A Botanical Paradise: Transactions of the Horticultural Society of London

One summer day in 2009, while rummaging through some uncatalogued volumes in Bartow-Pell’s collection of antiquarian gardening books, we unearthed something unexpected—seven large editions of the lavishly illustrated publication Transactions of the Horticultural Society of London. The title is businesslike, but the Transactions teem with the latest horticultural discoveries, innovations, and research from the first half of the 19th century. Beautiful hand-colored plates are scattered like gems throughout the letterpress pages.

Braddick's American Peach

Anonymous, British. Braddick’s American Peach. Illustration from Transactions of the Horticultural Society of London, vol. 2, pl. 13, 3rd ed., 1822. Bartow-Pell Mansion Museum. John Braddick read his account of a new peach from North America to the Horticultural Society on November 7, 1815. While traveling in Virginia and Maryland some years previously, he had observed not only how peach trees were propagated but also that peach crops in those areas were used mainly for making peach brandy and feeding hogs.

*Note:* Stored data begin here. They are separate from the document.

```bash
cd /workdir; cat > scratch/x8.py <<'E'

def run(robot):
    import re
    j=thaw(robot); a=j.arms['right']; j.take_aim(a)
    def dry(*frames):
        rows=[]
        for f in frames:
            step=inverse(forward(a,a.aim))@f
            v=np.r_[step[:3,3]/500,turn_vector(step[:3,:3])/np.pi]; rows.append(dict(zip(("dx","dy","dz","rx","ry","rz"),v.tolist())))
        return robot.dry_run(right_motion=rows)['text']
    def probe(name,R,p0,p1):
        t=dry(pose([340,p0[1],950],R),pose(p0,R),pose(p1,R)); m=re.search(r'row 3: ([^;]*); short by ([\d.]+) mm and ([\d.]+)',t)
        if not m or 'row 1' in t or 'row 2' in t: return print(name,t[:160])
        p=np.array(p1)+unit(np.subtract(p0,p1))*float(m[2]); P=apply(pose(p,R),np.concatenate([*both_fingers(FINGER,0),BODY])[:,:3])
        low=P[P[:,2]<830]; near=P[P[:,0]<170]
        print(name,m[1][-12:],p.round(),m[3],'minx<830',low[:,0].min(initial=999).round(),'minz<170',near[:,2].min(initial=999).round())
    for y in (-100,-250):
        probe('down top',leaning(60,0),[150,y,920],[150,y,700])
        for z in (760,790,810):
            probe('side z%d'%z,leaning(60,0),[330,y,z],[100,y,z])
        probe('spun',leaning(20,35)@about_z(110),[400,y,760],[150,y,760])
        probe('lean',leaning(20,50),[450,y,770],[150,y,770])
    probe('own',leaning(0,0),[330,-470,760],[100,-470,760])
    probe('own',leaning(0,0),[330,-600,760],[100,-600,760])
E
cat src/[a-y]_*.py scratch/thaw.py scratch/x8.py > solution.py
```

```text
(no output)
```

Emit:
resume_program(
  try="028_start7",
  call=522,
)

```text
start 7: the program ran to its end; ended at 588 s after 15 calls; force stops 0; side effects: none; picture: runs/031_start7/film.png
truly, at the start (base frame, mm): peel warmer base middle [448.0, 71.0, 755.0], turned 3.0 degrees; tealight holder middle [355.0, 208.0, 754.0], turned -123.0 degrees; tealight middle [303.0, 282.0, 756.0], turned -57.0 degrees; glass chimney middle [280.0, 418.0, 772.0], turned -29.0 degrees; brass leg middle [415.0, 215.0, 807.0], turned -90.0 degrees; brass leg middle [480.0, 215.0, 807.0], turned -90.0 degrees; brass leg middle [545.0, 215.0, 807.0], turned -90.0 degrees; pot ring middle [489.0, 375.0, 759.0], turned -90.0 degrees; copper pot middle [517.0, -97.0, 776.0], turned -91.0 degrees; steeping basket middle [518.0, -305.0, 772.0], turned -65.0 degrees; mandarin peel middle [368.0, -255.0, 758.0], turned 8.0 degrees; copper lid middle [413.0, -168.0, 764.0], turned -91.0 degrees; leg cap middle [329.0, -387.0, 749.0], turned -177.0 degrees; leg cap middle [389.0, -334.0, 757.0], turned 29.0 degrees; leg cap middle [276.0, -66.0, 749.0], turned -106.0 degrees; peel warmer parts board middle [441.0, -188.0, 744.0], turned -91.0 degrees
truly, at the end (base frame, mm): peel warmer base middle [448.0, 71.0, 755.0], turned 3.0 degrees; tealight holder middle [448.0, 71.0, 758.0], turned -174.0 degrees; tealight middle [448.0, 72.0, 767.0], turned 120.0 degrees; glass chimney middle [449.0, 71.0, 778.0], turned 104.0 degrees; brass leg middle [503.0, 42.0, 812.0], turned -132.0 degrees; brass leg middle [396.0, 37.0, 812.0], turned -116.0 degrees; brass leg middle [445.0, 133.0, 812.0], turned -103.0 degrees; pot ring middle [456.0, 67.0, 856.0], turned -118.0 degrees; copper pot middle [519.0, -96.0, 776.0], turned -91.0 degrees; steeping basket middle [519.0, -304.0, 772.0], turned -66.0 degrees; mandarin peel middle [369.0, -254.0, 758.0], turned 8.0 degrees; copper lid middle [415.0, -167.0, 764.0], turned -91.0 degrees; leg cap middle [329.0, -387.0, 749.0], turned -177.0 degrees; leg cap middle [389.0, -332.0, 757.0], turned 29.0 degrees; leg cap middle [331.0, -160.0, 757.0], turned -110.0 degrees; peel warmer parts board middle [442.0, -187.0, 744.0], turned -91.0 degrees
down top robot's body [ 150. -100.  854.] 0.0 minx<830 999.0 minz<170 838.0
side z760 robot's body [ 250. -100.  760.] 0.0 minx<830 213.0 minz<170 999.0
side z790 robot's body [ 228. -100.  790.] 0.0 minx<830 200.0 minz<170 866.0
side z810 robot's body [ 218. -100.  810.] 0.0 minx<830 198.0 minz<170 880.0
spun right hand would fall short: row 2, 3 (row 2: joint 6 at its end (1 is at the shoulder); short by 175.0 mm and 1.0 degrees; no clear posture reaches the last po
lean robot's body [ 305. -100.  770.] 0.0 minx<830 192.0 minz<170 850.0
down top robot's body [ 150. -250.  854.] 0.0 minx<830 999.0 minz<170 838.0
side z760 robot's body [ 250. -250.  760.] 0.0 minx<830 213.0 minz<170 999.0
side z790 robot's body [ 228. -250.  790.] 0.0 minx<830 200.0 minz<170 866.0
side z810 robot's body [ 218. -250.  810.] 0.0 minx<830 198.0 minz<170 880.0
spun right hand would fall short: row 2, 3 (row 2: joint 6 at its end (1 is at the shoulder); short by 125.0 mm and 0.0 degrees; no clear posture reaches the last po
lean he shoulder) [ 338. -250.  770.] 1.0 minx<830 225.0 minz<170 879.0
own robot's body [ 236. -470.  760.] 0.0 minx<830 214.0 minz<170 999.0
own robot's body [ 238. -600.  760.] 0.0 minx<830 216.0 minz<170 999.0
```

At Braddick’s request, an American correspondent sent him “a small bundle containing about two dozen trees” grown from peaches chosen for their “exquisite flavour.” Only one tree grew [which produced the peaches show here], and “is now growing vigorously in my garden at Thames Ditton.”

Sir Joseph Banks

Thomas Phillips (1770–1845). Sir Joseph Banks, 1810. Oil on canvas. National Portrait Gallery, London

The Transactions were published in London from 1812 to 1848 by the organization that later became the Royal Horticultural Society (RHS). According to its charter, the society was formed “for the Improvement of Horticulture in all its branches, ornamental as well as useful.” The founders included Sir Joseph Banks (1743–1820), the great botanist and explorer who accompanied James Cook on his first voyage of discovery to the South Pacific; John Wedgwood (1766–1844), the son of potter and manufacturer Josiah Wedgwood; and Charles Francis Greville (1749–1809), a collector, mineralogist, horticulturalist, and member of Parliament, whose infamous mistress Emma later became Lady Hamilton and the lover of Admiral Nelson. Another important early member was the distinguished botanist Thomas Andrew Knight (1759–1838), who served as the society’s president and published many articles in the Transactions.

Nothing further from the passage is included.